For the first time, the overlord of hell sounded awake and positively delighted. “If you’re talking about the necklace, it’s mine fair and square. Lord of lies and deceit indeed.” She sniffed indignantly.

“I am talking about my sister’s necklace,” Phoebe said. “It was her favorite necklace. Given to her by our mother who is no longer with us.”

“It’s not my fault she lost it.”

Phoebe sighed. “Let’s have coffee or something. My treat and you return the necklace. Everybody’s happy.”

“I can get coffee whenever and wherever. You’d probably what, bring me to some coffee shop like Starbucks? Well, I can get coffee fresh from the press in Paris. I’d like to see you try that.”
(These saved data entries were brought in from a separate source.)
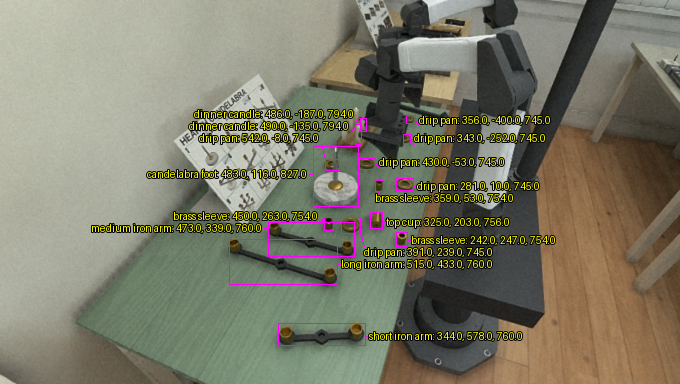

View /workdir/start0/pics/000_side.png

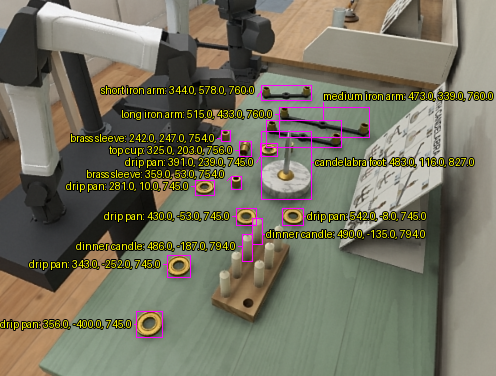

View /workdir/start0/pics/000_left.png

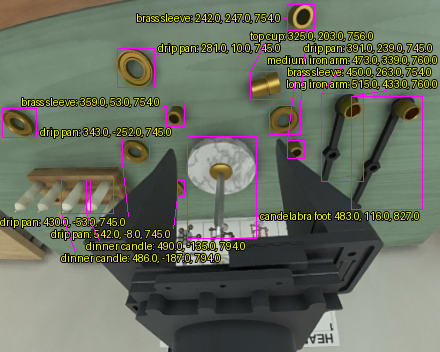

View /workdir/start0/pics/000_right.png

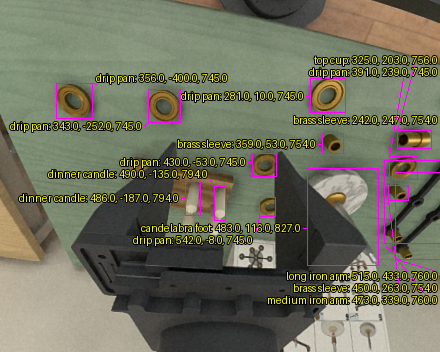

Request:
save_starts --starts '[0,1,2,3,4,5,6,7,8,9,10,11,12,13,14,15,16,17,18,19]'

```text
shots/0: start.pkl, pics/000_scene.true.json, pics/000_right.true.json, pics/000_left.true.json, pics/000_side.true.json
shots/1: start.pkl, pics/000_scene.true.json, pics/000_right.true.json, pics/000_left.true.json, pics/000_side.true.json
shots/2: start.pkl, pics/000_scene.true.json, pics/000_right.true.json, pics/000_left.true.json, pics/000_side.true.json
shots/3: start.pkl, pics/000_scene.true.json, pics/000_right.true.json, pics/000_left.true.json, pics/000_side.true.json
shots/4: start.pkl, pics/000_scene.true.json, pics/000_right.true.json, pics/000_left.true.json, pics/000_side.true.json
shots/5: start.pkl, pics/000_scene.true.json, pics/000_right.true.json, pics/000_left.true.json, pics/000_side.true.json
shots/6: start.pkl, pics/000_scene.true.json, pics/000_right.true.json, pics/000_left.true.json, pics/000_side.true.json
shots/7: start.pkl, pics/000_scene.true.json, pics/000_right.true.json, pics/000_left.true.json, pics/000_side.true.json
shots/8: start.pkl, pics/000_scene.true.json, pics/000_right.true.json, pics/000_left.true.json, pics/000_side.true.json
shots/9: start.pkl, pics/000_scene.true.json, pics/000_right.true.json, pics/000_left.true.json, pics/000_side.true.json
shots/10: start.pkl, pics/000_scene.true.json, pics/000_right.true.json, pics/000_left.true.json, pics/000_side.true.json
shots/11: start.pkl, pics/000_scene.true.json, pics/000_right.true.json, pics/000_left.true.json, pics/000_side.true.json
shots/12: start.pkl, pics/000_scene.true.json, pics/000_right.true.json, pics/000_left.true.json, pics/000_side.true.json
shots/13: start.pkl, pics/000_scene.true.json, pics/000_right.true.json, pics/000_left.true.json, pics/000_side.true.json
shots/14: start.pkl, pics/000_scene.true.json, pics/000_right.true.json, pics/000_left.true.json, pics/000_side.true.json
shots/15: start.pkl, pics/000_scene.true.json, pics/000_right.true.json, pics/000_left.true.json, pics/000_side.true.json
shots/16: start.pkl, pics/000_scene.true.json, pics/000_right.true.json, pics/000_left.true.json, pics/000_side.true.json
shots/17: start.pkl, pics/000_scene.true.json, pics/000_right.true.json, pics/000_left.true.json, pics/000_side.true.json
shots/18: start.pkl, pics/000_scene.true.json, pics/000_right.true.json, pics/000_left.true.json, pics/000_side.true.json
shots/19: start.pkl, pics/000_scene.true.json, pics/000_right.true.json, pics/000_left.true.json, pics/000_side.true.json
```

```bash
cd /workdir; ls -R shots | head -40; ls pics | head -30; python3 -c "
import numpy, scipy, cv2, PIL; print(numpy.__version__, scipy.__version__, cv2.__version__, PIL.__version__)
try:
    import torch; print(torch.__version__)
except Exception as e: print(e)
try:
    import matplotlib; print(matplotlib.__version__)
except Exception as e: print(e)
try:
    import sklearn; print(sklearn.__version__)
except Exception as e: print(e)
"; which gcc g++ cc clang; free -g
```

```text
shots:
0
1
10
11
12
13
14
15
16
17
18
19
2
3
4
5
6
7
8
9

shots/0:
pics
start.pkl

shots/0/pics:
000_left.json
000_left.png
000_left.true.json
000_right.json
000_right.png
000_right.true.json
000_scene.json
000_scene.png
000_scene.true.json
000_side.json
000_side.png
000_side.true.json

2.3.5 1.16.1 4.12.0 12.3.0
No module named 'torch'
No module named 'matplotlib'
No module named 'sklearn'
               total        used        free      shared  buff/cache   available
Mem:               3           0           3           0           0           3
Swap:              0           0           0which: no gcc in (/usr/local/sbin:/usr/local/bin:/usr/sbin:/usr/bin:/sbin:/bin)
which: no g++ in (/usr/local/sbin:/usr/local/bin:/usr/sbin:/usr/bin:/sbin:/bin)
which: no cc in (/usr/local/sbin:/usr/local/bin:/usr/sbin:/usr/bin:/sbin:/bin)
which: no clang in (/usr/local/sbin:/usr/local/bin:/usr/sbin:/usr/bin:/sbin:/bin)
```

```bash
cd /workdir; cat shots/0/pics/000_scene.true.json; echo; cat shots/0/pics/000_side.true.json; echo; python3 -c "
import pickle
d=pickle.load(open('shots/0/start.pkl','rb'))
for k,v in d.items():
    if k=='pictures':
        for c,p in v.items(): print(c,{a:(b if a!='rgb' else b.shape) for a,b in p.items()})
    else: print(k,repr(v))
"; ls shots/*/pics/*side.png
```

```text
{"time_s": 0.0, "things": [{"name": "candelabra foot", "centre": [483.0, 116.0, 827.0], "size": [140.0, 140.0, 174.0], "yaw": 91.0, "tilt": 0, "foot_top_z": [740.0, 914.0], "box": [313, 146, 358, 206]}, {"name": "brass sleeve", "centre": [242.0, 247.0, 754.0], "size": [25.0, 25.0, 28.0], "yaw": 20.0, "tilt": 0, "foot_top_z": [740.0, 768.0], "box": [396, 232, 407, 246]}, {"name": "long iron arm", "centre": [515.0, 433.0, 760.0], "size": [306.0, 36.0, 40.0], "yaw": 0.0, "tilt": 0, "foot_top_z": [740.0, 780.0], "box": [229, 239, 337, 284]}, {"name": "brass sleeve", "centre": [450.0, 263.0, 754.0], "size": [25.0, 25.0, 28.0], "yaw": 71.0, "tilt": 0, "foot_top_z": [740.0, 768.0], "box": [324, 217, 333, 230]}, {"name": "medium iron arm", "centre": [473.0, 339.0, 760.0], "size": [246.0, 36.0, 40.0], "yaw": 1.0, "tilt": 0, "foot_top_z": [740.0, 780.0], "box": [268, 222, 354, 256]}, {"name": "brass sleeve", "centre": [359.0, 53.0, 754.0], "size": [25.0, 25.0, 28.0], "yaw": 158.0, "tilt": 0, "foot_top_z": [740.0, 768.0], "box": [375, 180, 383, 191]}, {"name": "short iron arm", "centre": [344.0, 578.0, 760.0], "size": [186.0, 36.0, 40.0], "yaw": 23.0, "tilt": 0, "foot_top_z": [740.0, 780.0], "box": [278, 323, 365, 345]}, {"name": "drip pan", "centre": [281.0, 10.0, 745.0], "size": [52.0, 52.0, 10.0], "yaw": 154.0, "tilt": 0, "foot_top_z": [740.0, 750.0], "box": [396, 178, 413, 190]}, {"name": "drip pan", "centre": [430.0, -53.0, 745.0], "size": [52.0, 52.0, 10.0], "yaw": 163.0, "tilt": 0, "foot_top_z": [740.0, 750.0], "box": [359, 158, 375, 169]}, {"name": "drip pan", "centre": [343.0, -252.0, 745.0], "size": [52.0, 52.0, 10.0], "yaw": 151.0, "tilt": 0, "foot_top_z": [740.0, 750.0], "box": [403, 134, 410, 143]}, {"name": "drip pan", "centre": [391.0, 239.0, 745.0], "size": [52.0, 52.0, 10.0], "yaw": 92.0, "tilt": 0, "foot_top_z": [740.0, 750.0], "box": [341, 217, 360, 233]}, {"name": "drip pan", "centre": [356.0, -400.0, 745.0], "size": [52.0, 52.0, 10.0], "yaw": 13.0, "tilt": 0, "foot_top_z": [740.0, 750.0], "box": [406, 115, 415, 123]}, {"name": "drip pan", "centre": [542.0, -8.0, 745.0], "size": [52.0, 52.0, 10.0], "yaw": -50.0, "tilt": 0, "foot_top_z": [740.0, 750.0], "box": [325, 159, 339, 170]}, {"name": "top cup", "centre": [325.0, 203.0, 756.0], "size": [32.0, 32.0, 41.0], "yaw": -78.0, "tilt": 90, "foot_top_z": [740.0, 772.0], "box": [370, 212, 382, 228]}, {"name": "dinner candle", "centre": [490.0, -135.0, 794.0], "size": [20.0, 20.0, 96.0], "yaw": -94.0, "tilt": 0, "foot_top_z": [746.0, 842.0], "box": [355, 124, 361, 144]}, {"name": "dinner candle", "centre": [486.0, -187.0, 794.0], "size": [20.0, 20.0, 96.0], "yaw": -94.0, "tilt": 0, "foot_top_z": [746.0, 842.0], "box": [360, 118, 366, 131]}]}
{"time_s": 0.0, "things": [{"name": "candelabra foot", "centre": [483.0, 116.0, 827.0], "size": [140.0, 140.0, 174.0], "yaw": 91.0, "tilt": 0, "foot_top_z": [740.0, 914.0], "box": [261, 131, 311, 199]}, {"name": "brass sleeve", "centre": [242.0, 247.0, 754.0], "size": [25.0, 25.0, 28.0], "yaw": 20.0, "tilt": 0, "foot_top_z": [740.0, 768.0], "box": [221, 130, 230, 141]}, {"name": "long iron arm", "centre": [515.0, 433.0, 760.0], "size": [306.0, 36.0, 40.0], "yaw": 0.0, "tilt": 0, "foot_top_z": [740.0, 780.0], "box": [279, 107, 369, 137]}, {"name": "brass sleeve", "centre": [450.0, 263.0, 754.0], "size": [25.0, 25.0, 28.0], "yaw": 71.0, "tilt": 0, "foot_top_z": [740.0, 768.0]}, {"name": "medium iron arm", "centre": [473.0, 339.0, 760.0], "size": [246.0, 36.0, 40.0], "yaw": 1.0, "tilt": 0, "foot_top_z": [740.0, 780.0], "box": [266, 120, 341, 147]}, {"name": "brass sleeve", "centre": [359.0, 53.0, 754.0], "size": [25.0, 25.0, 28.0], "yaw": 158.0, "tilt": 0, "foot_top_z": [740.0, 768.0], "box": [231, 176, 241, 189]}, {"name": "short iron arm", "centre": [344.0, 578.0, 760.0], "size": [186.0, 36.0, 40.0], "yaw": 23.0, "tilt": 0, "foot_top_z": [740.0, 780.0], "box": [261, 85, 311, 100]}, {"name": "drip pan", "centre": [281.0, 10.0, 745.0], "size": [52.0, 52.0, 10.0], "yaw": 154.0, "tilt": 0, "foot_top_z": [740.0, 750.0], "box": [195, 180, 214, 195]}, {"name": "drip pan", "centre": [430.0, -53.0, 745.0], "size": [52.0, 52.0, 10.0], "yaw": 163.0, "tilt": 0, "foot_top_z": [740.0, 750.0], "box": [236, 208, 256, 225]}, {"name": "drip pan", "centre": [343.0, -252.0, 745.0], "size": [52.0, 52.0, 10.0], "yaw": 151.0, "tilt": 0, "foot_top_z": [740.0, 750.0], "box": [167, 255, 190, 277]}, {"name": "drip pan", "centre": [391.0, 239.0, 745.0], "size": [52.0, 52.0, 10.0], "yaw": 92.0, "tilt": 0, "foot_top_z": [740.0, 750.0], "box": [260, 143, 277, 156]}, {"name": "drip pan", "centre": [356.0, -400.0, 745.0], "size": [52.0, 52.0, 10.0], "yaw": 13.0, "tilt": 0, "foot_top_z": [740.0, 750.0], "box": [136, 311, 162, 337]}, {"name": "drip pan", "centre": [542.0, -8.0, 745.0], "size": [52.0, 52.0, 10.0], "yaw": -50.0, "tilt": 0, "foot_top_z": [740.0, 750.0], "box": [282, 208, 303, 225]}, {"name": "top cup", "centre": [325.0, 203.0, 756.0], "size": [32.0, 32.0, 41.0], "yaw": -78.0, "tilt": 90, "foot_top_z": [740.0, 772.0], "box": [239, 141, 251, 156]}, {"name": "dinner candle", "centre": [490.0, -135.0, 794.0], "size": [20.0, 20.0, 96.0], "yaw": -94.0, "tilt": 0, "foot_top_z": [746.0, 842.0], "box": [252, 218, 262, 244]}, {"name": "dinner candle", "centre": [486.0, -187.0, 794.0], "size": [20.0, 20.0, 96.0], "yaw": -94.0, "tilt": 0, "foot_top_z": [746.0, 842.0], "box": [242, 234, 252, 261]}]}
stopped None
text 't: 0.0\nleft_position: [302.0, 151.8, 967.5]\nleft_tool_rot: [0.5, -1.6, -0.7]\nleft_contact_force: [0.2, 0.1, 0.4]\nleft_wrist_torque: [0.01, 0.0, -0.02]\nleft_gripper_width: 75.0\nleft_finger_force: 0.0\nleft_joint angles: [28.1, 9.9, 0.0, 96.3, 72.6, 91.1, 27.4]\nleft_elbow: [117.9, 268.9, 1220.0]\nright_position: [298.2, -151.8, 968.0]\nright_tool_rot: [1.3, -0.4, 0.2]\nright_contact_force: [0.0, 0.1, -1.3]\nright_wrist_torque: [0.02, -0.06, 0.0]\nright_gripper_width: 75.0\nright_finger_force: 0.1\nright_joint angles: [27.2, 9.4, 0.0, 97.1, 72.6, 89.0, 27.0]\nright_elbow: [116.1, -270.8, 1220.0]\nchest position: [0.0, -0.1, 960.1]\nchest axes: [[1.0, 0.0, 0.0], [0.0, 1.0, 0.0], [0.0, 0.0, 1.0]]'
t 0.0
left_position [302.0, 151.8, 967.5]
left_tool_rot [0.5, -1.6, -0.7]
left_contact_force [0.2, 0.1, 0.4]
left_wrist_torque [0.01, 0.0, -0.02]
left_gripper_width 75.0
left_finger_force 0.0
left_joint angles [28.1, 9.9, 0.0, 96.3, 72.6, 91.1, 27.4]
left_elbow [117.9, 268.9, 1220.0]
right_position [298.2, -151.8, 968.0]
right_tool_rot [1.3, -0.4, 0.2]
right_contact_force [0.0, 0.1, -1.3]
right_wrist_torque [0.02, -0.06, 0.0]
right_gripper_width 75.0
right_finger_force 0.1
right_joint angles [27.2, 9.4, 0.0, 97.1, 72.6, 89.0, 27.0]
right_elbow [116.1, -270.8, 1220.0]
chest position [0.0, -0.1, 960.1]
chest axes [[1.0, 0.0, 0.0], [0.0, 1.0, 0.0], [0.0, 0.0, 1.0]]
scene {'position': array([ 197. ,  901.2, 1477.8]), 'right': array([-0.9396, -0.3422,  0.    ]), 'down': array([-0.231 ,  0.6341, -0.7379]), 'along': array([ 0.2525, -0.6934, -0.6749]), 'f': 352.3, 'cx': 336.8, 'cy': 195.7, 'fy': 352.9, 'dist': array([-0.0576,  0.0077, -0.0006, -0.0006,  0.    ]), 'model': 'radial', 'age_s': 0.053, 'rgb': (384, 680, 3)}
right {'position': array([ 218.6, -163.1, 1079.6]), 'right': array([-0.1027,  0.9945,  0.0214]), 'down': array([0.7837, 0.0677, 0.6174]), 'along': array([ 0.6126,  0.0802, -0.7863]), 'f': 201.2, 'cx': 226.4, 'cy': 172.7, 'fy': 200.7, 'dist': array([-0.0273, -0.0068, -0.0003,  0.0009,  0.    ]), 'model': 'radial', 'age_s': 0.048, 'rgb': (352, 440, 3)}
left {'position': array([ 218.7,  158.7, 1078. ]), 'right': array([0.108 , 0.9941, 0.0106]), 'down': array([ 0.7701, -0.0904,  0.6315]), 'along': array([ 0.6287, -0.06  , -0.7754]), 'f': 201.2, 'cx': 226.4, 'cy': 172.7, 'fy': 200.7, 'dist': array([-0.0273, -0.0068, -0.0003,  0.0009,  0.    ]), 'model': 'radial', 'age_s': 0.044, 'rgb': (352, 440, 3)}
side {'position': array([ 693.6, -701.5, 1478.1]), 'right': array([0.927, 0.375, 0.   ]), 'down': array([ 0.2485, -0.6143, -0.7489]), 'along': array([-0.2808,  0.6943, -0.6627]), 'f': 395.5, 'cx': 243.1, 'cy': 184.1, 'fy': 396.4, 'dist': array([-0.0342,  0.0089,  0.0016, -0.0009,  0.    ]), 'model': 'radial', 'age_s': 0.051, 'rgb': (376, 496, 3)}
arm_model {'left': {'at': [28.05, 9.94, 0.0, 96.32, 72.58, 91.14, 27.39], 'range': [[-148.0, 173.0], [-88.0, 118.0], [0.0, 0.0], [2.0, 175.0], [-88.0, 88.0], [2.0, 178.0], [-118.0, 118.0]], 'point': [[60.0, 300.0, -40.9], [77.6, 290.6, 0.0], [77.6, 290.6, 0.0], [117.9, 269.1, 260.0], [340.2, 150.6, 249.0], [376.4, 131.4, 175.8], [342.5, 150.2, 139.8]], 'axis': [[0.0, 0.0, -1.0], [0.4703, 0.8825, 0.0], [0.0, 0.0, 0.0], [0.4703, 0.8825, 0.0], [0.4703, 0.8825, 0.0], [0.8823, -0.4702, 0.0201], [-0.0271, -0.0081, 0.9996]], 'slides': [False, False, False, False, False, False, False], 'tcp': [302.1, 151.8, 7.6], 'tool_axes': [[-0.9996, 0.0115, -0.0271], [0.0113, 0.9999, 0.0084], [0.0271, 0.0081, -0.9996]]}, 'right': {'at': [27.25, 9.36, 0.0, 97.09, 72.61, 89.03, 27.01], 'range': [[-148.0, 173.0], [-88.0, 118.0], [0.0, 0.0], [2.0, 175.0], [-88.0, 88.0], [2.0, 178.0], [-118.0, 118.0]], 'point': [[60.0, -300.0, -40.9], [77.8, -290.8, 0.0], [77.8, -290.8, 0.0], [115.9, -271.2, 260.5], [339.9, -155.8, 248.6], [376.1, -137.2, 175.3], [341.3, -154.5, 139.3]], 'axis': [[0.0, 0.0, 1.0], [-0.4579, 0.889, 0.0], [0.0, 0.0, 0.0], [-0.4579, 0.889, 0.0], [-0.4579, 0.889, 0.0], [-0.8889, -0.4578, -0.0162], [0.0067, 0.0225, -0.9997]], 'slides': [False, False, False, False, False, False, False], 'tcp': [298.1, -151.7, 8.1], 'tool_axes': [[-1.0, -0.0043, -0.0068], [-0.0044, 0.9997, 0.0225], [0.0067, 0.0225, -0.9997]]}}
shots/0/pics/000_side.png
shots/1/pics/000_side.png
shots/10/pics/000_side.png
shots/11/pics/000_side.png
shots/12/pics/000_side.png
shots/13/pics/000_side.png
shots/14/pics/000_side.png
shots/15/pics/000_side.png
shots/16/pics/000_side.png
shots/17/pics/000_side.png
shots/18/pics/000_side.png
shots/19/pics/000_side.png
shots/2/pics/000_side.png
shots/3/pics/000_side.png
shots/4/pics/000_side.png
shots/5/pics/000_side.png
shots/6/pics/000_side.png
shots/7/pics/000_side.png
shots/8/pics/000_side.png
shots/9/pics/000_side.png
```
“Yes, just let me book my plane ticket. And, no I wasn’t going to bring you to Starbucks. I was going to bring you to Tina’s Café and Diner. Support local business, and all that. They have the worst brew this side of the state. It’s amazing. I could drink there all day.”

“The worst coffee isn’t exactly a ringing endorsement.”

Phoebe rolled her eyes.

“Fine. Thirty minutes.”

There was a disconnecting click and the line filled with white noise. It didn’t take long for Phoebe to get ready—she kept her hair shaved short and she wore clothes that were easy to put on and off. She walked to the diner with her hands in her pockets and she got there with fifteen minutes to spare.

But even so, the overlord of hell had beaten her and had, in fact, already selected a table. She was dressed similarly to Phoebe. Just a plain white tee and some old blue jeans worn at the knee, cuffs stuffed into a pair of untied motorcycle boots. Her nails were plain and cut short. There was a smudge of engine grease on her forehead from where she had pushed her too-long bangs out of her face.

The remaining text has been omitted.